Michael metzler at moscow.com
Thu Oct 13 11:27:06 PDT 2005


I attended the presentation by Eugenie Scott last night at the U of I
regarding the scientific qualification of Creation Science and Intelligent
Design.  I enjoyed the talk very much.  Scott is a fabulous public speaker
and has put together a high quality PowerPoint presentation. She also
appears to be highly qualified to speak to the subject. Many aspects of the
talk were also somewhat informative for me. Overall, I think we are
fortunate for her visit to us.  However, I was very disappointed with the
overall argumentative thrust of her presentation.

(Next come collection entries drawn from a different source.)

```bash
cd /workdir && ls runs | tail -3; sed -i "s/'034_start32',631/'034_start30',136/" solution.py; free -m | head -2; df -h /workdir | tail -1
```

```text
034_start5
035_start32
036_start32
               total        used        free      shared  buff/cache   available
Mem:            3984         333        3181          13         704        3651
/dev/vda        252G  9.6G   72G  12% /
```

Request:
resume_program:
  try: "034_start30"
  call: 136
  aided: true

There was plenty of
'rhetoric' of the questionable sort and much of it was clearly directed
towards the settled evolutionary scientist in the audience.  Laughing was
not uncommon as she pointed out the 'stupid' work of Creation Scientists,
displaying a few random examples from a few old books such as Of Pandas &
People and the work of Jonathon Wells.  She was also very concerned about
the bias of the media on this subject; the media is currently making it look
like there are a lot of Intelligent Design Scientists out there; but
according to Scott, we probably could not even fill up the U of I auditorium
if we were to gather all the Intelligent Design Scientists from the four
corners of the earth.  Along this same thought, she spent a good amount of
time (which included even a spreadsheet with the documented statistics)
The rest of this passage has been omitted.